To promote the potential applications of ER technology, a range of substances, such as high dielectric inorganics and organics, conducting polymers, and their composites, have been developed for ER materials.4,11 Nevertheless, the application of ER fluids based on PANI is still limited by either particle sedimentation or low yield stress. To overcome these weaknesses, various efforts have been made to enhance the yield stress including the fabrication of PANI/clay nanocomposites.12
On the other hand, the shape of particles is also considered as an important factor for ER properties. For example, in the case of a PANI-based ER fluid, the morphology of the PANI micro/nanostructures strongly influences the electronic/ionic properties.13 Many studies have examined the electrorheology of nanofiber suspensions.14,15 Compared to spherical particles, fibrous-shaped particles have been reported to exhibit a larger yield stress and induced dipole moments as well as lower rates of sedimentation not only in ER fluids, but also in magneto-responsive magnetorheological fluids.16–18 Lee et al.19 and Yin et al.20 reported that PANI tubes and PANI fibers exhibited an enhanced ER effect and sedimentation ratio than granular PANI, respectively. Heat treatment of the PANI nanotubes at various temperatures was found to result in a stronger ER effect compared to the corresponding granular PANI.21 Compared to nanorods and nanospheres, titania-coated silica nanotubes22 and PANI-coated titanate nanotube4 were also showed higher yield stress and ER properties. Therefore, shaped controlling can improve the ER properties of suspensions.

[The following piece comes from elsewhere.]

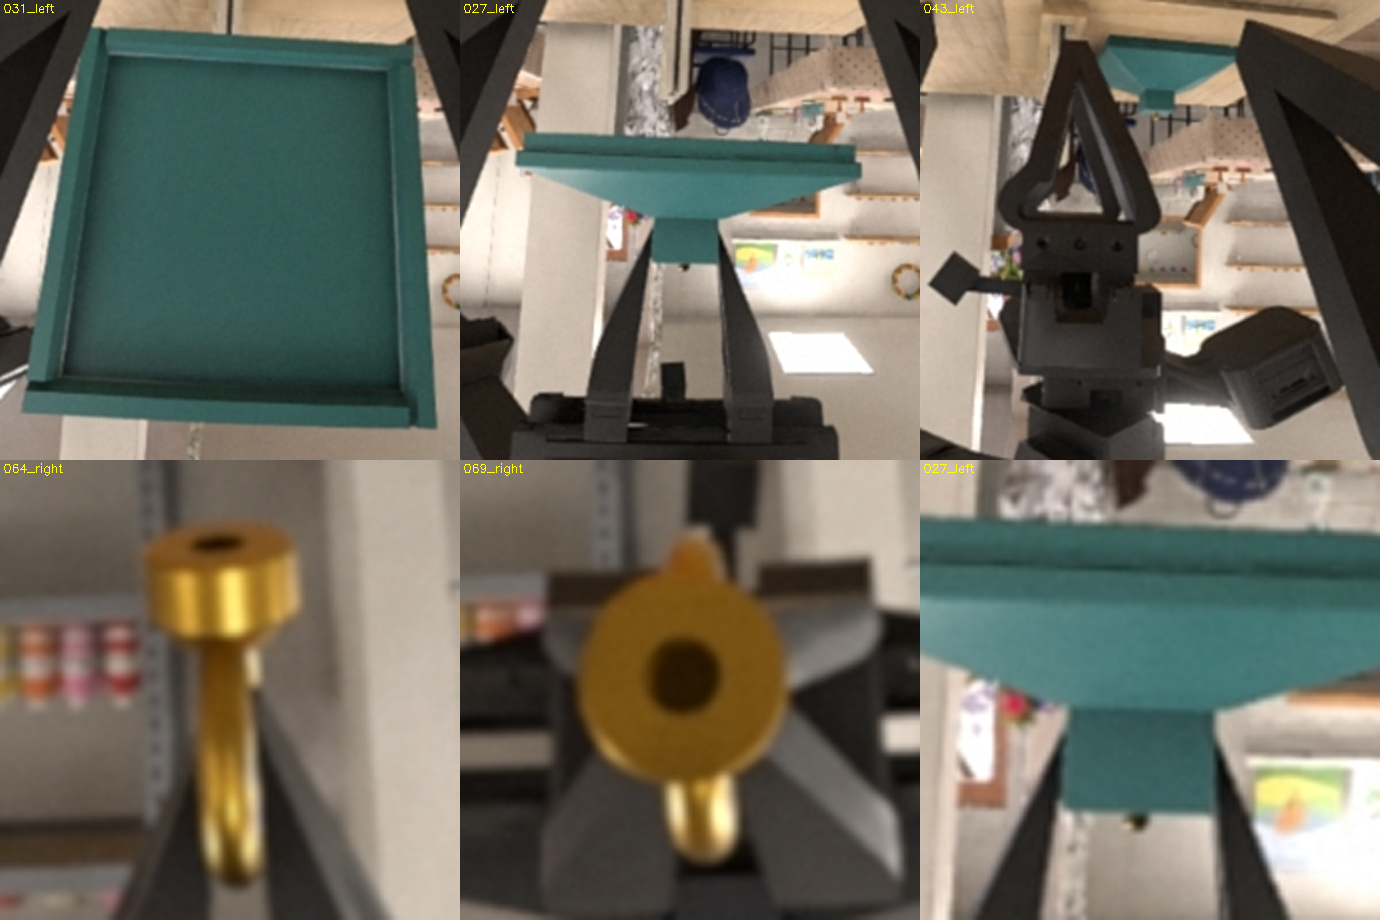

Among the various ways to synthesize shape-controlled PANI, the soft template technique is one of the most effective methods because of easy processing, high yield, no organic solvents and no agitation.23–25 In this method, many reagents can be used to synthesize PANI nanotubes.19,23–27 Compared to other dicarboxylic acid dopants, the oxalic acid-doped PANI has a conducting emeraldine salt phase predominantly and high conductivity.24,28 The particle conductivity is an important factor in the ER effects.29
In this paper, PANI nanotubes were synthesized using a micelle soft-template method in the presence of oxalic acid as a dopant and adopted the dispersed phase in ER fluids. The experimental results showed that the PANI nanotube-based ER fluids exhibited improved rheological properties under various electric fields compared to the conventionally fabricated PANI-based ER fluids.19 The rheological and dielectric properties were measured, and their correlation was investigated further.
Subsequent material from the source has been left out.